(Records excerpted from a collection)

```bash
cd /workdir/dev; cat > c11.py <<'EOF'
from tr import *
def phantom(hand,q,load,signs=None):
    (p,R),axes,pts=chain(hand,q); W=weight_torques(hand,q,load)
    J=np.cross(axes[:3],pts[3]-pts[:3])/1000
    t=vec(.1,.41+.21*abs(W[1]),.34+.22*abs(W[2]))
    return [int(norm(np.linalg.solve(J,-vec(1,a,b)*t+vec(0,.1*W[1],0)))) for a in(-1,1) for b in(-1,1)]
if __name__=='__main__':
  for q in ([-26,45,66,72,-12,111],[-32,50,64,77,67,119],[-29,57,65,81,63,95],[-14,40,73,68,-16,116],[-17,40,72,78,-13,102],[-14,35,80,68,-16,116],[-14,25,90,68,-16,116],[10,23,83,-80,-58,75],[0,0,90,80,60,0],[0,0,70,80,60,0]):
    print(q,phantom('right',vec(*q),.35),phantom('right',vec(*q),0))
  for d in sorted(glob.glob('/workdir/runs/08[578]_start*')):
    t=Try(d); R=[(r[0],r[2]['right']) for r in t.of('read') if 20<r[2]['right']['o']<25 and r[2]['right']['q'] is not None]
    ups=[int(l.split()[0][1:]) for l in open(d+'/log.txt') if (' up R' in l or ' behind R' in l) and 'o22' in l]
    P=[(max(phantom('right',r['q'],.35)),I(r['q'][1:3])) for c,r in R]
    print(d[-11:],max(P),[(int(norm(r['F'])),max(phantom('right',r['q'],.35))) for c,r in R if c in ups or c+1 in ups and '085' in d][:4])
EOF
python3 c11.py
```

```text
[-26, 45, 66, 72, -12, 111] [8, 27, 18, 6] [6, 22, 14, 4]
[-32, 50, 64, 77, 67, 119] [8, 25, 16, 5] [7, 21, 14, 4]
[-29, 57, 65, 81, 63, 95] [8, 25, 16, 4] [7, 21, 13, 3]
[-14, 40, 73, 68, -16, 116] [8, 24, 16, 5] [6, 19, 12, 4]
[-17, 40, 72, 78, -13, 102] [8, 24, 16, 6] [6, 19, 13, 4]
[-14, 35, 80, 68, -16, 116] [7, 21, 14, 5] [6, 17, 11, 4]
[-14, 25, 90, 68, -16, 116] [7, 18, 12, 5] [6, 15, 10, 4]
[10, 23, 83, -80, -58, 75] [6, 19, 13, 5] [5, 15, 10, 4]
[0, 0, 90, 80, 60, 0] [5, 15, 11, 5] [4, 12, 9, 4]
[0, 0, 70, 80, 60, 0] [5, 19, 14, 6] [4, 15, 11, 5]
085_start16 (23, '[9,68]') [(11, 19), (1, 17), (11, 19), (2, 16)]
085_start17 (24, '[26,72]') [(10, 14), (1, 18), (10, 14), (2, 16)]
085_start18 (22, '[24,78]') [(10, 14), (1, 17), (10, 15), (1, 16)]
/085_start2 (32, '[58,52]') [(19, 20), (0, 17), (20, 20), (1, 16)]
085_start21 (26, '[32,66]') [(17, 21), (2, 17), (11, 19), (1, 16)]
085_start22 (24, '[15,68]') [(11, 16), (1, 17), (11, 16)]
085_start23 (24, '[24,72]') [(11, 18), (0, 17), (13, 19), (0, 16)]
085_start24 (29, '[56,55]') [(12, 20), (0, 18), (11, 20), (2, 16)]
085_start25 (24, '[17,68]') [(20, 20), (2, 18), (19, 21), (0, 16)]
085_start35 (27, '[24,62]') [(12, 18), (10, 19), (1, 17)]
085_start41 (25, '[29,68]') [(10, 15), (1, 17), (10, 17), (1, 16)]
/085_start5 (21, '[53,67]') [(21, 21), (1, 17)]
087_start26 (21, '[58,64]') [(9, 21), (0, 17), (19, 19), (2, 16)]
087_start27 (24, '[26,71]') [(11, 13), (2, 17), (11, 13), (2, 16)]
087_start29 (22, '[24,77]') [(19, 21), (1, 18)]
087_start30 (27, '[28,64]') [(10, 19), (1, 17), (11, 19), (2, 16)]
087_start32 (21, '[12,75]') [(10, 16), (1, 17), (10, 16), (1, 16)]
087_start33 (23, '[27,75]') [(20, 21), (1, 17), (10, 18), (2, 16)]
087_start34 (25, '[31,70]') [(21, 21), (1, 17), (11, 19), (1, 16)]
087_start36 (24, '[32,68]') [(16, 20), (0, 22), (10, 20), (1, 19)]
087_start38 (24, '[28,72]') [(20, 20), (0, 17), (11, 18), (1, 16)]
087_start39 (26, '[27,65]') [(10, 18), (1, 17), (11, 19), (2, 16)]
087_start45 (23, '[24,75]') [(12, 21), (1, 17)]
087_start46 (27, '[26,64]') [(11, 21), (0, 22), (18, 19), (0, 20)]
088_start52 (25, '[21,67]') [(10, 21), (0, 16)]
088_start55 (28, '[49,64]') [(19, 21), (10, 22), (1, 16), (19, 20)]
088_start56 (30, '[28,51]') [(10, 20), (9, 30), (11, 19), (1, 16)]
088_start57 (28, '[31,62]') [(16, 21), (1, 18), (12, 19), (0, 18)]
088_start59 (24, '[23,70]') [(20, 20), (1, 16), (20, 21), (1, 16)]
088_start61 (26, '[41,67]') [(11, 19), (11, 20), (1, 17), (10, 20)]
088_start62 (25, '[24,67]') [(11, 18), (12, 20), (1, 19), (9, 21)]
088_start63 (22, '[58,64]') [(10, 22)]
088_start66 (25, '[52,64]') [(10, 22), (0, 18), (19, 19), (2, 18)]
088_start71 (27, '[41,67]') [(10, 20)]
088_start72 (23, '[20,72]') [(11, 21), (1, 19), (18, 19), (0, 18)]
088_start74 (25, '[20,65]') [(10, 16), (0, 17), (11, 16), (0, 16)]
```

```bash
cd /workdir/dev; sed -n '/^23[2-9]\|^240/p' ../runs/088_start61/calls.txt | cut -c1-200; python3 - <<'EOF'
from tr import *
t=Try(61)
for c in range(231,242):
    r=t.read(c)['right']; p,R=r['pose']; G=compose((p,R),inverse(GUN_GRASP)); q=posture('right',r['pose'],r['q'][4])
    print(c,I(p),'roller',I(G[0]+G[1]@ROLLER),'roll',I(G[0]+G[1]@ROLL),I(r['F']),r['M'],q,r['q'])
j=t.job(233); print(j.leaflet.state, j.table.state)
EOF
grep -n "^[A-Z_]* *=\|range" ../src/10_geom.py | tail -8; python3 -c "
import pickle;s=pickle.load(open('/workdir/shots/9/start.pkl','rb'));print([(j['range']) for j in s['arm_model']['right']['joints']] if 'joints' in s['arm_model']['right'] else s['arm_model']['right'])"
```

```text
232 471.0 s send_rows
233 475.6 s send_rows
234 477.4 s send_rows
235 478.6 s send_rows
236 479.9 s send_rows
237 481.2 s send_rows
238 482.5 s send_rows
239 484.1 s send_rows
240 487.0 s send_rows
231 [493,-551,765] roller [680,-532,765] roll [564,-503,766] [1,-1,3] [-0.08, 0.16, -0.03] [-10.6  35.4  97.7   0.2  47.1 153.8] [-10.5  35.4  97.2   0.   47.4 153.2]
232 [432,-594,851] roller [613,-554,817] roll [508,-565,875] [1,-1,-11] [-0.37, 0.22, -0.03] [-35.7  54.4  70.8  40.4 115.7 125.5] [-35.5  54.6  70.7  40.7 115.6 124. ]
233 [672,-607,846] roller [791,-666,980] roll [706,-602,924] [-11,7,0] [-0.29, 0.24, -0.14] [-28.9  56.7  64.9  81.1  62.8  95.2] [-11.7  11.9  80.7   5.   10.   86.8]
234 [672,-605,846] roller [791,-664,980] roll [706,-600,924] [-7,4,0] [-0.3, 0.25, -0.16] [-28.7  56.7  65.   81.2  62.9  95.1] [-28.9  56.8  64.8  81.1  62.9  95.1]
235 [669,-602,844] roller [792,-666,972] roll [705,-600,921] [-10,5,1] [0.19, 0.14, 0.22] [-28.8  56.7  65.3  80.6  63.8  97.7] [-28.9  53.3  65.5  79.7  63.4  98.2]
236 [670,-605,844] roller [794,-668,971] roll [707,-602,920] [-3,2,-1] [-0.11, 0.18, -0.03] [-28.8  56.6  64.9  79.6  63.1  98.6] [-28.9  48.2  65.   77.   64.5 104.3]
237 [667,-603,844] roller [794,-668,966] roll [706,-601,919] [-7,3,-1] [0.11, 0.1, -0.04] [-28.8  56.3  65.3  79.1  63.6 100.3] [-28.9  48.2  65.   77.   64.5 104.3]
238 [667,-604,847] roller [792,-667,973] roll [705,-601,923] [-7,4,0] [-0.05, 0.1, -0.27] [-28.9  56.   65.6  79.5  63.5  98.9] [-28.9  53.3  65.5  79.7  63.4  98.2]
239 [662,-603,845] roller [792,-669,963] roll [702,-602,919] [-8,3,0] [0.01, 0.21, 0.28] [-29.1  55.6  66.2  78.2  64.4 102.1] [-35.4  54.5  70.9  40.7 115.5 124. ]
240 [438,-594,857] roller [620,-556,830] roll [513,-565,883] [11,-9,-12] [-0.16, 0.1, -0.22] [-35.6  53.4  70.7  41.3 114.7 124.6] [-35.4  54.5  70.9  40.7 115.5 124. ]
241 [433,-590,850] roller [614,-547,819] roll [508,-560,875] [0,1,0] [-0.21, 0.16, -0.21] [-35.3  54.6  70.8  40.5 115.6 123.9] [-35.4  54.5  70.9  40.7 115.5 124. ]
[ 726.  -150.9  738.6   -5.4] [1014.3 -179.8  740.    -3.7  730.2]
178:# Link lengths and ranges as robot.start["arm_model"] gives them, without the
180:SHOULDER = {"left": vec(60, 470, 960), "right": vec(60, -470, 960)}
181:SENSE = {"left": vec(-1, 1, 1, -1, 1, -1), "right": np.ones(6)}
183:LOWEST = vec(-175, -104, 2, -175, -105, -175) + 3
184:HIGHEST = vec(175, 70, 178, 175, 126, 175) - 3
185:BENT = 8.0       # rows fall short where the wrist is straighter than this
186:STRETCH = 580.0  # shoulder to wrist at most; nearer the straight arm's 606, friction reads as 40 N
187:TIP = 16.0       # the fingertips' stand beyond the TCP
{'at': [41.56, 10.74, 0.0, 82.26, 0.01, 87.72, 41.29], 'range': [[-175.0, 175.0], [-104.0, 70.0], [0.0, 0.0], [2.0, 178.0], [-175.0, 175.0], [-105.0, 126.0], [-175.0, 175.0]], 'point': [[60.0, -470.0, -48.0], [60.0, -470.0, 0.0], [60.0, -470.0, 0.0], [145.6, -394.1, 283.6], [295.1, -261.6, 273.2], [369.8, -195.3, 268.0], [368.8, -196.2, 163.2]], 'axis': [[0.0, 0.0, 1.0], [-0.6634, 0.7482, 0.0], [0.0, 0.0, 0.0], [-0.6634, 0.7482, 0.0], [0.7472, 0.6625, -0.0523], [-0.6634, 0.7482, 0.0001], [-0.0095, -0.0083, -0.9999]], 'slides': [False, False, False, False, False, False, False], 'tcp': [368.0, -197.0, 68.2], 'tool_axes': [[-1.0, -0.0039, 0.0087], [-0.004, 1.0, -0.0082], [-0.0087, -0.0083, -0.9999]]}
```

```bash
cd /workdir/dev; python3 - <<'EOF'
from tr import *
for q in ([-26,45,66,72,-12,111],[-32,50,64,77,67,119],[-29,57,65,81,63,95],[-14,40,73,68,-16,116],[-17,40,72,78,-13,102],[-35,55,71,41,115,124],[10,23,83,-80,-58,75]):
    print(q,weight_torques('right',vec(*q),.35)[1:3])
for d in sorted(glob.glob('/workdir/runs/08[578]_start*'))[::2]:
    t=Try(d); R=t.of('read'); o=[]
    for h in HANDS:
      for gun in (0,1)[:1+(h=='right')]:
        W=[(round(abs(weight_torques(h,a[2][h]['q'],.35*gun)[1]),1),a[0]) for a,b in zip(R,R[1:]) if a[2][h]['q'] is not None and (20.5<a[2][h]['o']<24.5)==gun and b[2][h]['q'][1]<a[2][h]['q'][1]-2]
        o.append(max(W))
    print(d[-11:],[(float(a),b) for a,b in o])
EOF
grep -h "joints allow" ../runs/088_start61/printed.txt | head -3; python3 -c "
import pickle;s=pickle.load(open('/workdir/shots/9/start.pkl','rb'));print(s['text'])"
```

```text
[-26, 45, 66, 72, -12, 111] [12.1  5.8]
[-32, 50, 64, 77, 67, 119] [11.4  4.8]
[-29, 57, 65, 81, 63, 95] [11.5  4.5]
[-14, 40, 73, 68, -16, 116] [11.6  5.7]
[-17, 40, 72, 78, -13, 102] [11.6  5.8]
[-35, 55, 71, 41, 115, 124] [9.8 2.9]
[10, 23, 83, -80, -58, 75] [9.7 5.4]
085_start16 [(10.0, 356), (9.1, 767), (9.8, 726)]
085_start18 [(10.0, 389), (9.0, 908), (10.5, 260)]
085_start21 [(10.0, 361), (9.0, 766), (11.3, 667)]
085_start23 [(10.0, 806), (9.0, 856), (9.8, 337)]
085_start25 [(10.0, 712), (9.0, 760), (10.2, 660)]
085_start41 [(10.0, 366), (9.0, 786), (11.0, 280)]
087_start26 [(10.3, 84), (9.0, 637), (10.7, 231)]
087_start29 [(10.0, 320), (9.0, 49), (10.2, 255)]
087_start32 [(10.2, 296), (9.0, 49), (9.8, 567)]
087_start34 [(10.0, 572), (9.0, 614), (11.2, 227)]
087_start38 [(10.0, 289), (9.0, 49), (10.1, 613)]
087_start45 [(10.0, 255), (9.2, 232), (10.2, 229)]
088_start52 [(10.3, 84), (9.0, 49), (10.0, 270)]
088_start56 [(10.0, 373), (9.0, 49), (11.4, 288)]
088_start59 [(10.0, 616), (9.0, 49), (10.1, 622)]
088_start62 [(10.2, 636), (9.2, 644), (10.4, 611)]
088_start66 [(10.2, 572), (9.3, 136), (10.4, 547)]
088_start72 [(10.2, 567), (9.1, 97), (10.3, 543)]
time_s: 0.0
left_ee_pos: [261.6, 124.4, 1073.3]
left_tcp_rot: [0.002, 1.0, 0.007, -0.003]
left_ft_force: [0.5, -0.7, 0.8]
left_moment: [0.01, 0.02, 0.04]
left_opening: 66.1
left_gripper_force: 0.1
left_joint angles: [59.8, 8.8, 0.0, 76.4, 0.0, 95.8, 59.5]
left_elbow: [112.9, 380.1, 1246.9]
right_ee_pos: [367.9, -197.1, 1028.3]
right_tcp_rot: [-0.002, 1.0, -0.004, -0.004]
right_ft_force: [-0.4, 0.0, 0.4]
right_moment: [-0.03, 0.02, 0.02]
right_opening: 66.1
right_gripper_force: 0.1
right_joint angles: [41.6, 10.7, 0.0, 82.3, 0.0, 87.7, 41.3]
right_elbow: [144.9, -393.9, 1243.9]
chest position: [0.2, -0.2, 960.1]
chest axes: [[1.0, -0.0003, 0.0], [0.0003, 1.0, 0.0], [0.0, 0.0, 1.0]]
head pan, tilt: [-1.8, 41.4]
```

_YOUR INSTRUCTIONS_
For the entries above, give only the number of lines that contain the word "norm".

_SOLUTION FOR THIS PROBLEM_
2